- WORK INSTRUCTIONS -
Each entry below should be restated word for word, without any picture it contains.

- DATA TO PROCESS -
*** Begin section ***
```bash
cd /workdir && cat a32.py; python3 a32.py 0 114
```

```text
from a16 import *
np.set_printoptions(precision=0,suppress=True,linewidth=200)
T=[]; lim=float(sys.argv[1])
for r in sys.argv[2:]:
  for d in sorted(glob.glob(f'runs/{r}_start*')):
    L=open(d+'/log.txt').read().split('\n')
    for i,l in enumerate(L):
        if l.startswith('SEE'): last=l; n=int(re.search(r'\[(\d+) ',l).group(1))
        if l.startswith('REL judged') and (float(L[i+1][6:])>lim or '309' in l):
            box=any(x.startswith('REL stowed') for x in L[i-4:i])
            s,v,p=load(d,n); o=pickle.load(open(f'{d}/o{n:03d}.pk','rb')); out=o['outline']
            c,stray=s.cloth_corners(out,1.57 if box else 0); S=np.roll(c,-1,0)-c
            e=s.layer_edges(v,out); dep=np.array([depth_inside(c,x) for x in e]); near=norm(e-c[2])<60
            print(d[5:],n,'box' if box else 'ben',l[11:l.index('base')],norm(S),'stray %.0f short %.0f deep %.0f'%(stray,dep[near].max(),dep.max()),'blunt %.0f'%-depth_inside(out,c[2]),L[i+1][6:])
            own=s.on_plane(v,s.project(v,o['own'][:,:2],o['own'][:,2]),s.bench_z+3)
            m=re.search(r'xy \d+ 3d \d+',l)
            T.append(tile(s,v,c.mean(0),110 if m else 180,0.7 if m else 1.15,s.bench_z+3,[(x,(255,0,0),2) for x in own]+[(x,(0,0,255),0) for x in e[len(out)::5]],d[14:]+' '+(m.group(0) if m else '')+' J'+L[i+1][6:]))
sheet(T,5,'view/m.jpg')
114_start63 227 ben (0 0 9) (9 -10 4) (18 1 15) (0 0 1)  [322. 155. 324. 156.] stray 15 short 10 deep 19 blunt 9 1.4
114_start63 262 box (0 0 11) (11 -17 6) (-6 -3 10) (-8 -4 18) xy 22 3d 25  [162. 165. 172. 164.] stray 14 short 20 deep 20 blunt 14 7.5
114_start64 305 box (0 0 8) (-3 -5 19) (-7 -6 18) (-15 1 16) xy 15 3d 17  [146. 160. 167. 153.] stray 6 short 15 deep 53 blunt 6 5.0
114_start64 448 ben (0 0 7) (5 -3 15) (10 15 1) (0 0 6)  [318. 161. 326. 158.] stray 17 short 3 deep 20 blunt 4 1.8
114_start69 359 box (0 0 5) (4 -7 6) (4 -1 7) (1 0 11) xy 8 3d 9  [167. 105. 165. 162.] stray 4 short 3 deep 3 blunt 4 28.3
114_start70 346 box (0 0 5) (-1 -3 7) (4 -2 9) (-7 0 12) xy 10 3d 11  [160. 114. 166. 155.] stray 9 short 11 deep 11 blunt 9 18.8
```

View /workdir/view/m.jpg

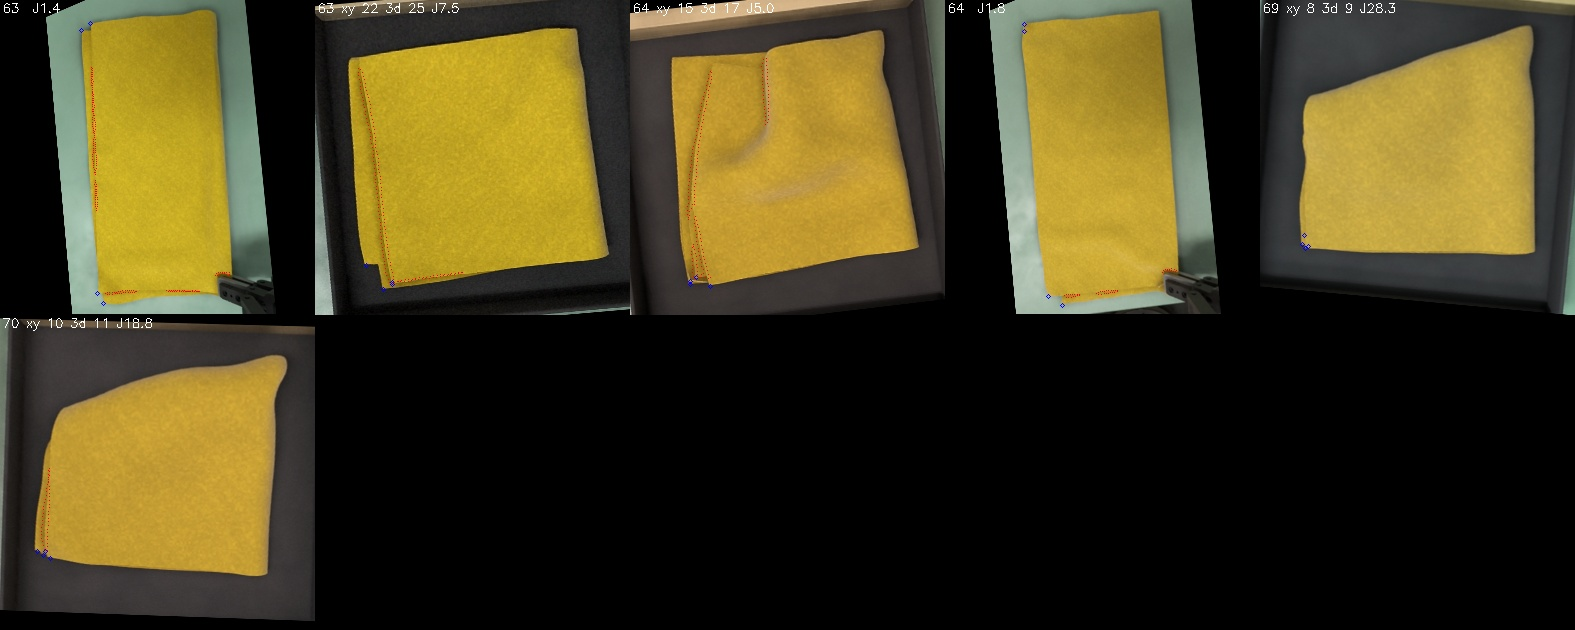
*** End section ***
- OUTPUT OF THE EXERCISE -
```bash
cd /workdir && cat a32.py; python3 a32.py 0 114
```

```text
from a16 import *
np.set_printoptions(precision=0,suppress=True,linewidth=200)
T=[]; lim=float(sys.argv[1])
for r in sys.argv[2:]:
  for d in sorted(glob.glob(f'runs/{r}_start*')):
    L=open(d+'/log.txt').read().split('\n')
    for i,l in enumerate(L):
        if l.startswith('SEE'): last=l; n=int(re.search(r'\[(\d+) ',l).group(1))
        if l.startswith('REL judged') and (float(L[i+1][6:])>lim or '309' in l):
            box=any(x.startswith('REL stowed') for x in L[i-4:i])
            s,v,p=load(d,n); o=pickle.load(open(f'{d}/o{n:03d}.pk','rb')); out=o['outline']
            c,stray=s.cloth_corners(out,1.57 if box else 0); S=np.roll(c,-1,0)-c
            e=s.layer_edges(v,out); dep=np.array([depth_inside(c,x) for x in e]); near=norm(e-c[2])<60
            print(d[5:],n,'box' if box else 'ben',l[11:l.index('base')],norm(S),'stray %.0f short %.0f deep %.0f'%(stray,dep[near].max(),dep.max()),'blunt %.0f'%-depth_inside(out,c[2]),L[i+1][6:])
            own=s.on_plane(v,s.project(v,o['own'][:,:2],o['own'][:,2]),s.bench_z+3)
            m=re.search(r'xy \d+ 3d \d+',l)
            T.append(tile(s,v,c.mean(0),110 if m else 180,0.7 if m else 1.15,s.bench_z+3,[(x,(255,0,0),2) for x in own]+[(x,(0,0,255),0) for x in e[len(out)::5]],d[14:]+' '+(m.group(0) if m else '')+' J'+L[i+1][6:]))
sheet(T,5,'view/m.jpg')
114_start63 227 ben (0 0 9) (9 -10 4) (18 1 15) (0 0 1)  [322. 155. 324. 156.] stray 15 short 10 deep 19 blunt 9 1.4
114_start63 262 box (0 0 11) (11 -17 6) (-6 -3 10) (-8 -4 18) xy 22 3d 25  [162. 165. 172. 164.] stray 14 short 20 deep 20 blunt 14 7.5
114_start64 305 box (0 0 8) (-3 -5 19) (-7 -6 18) (-15 1 16) xy 15 3d 17  [146. 160. 167. 153.] stray 6 short 15 deep 53 blunt 6 5.0
114_start64 448 ben (0 0 7) (5 -3 15) (10 15 1) (0 0 6)  [318. 161. 326. 158.] stray 17 short 3 deep 20 blunt 4 1.8
114_start69 359 box (0 0 5) (4 -7 6) (4 -1 7) (1 0 11) xy 8 3d 9  [167. 105. 165. 162.] stray 4 short 3 deep 3 blunt 4 28.3
114_start70 346 box (0 0 5) (-1 -3 7) (4 -2 9) (-7 0 12) xy 10 3d 11  [160. 114. 166. 155.] stray 9 short 11 deep 11 blunt 9 18.8
```

View /workdir/view/m.jpg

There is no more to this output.